Inspect service dependency graphs:

tsuga service-graph get <service-id> --from -1h --query 'env:prod'

Experimental

Commands under tsuga experimental are unstable and may change or be removed without notice. Use them only if you accept that risk.

PromQL

Run a PromQL query against the metrics backend. Returns a timeseries shape matching tsuga aggregation timeseries.

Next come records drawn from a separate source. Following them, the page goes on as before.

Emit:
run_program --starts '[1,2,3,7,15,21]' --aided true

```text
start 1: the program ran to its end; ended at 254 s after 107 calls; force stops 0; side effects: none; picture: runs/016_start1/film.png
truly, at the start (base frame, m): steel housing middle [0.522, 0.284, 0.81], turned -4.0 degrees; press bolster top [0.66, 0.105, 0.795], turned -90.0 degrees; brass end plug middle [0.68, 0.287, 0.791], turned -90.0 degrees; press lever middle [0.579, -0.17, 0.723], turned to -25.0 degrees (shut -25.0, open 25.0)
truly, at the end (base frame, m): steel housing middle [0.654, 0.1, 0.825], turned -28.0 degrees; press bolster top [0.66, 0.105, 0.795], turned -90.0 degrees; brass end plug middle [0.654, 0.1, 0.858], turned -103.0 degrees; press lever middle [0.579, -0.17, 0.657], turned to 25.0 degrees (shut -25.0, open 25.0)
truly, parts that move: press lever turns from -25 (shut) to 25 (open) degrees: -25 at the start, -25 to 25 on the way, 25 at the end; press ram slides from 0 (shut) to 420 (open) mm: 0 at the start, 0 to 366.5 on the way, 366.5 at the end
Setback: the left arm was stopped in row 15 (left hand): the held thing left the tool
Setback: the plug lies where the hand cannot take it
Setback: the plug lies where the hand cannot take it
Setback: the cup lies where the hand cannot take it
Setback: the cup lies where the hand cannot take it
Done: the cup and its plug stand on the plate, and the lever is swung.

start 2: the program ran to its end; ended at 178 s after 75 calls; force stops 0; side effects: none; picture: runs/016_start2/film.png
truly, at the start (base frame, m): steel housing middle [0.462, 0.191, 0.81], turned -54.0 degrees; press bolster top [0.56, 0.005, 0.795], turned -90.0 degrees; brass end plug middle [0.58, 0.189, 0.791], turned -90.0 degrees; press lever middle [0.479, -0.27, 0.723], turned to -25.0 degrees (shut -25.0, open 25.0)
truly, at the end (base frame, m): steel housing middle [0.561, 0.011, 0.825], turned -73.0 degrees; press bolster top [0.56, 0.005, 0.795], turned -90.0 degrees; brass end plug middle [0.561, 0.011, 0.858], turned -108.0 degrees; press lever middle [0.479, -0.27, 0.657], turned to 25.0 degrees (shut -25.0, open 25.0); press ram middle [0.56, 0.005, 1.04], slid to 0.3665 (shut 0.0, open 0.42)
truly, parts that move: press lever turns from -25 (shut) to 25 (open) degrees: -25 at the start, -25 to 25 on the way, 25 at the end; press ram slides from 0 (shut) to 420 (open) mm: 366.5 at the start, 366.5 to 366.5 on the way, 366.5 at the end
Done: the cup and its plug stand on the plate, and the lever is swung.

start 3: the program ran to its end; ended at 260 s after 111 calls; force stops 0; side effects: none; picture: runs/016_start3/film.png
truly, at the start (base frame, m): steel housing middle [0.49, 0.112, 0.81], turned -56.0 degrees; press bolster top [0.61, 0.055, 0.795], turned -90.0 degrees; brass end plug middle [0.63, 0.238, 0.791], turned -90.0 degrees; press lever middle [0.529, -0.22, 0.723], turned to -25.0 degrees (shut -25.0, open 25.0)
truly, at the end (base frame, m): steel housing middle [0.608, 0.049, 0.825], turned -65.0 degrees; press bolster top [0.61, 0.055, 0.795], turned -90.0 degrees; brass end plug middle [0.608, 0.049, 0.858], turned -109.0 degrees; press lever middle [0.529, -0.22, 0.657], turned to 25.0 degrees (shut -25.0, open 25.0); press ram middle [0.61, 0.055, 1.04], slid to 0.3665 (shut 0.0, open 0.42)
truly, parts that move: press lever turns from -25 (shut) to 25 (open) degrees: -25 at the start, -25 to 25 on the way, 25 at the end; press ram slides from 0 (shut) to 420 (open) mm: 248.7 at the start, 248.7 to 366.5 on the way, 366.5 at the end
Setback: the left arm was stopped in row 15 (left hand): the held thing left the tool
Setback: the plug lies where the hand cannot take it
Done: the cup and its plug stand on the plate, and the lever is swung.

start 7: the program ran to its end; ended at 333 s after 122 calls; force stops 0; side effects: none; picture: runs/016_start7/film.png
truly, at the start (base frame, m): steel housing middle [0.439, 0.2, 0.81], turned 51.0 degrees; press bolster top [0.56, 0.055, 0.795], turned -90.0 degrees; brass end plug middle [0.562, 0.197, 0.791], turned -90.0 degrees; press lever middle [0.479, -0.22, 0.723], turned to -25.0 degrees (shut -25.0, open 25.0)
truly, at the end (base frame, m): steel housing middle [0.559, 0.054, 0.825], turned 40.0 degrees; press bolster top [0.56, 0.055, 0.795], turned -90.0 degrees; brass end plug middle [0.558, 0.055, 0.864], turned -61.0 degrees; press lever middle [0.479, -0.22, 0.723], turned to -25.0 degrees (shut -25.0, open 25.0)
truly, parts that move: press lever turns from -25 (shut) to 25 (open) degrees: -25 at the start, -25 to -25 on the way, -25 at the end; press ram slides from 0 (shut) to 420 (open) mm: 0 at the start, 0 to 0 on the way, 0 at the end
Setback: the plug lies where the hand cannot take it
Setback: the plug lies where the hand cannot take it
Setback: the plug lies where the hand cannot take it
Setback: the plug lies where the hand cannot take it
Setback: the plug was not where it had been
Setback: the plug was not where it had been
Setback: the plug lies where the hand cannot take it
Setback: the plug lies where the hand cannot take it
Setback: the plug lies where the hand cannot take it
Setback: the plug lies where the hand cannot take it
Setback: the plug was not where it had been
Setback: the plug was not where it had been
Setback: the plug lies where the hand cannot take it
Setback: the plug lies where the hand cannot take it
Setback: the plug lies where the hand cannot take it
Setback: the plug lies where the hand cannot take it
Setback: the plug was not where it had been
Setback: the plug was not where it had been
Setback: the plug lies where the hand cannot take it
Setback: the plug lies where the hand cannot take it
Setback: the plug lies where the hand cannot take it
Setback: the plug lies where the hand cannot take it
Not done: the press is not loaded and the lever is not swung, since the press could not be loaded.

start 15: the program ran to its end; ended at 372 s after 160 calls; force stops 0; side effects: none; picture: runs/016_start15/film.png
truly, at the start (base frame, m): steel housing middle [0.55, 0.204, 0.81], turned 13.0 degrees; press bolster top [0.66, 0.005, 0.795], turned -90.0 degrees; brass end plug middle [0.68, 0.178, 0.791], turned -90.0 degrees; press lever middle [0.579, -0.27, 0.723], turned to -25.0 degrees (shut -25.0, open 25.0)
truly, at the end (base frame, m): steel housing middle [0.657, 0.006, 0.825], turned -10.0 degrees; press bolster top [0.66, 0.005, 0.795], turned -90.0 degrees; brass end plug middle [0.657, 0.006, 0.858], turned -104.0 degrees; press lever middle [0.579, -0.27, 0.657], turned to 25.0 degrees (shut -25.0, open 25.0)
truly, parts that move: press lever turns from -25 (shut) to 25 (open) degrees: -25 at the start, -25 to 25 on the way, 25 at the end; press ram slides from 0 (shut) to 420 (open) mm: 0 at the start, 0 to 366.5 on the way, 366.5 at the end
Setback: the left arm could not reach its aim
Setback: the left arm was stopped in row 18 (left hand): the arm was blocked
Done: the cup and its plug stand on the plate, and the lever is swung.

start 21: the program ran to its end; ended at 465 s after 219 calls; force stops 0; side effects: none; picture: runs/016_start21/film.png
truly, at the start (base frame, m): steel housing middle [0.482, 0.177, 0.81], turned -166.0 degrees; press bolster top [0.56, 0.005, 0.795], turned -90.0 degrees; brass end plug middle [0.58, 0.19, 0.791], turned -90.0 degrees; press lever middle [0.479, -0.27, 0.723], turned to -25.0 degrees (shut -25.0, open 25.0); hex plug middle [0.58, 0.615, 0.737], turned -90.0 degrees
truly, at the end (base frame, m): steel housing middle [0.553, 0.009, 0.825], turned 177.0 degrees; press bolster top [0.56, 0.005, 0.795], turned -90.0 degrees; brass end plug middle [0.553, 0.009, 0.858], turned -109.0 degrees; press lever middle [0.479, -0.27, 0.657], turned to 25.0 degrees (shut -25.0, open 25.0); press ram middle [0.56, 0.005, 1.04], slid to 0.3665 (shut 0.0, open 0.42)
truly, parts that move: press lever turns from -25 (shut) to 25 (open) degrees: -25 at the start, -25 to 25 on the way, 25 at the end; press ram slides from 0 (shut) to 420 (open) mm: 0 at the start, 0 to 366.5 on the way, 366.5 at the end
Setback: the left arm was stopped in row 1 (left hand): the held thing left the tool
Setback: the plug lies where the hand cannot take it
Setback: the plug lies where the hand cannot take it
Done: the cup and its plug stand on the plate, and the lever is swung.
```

tsuga experimental promql --generate-skeleton > query.json
# edit query.json
tsuga experimental promql -f query.json

Or inline:

tsuga experimental promql -d '{"query":"sum(rate(http_requests_total[5m]))","timeRange":{"from":1704067200,"to":1704070800},"step":"30s"}'

timeRange.from / timeRange.to are Unix timestamps in seconds.

LLM telemetry

Configure local Claude Code (~/.claude/settings.json) or Codex (~/.codex/config.toml) to ship OpenTelemetry data to your Tsuga cluster. Needs an OTLP base URL and an ingestion API key (not the same as your operation API key).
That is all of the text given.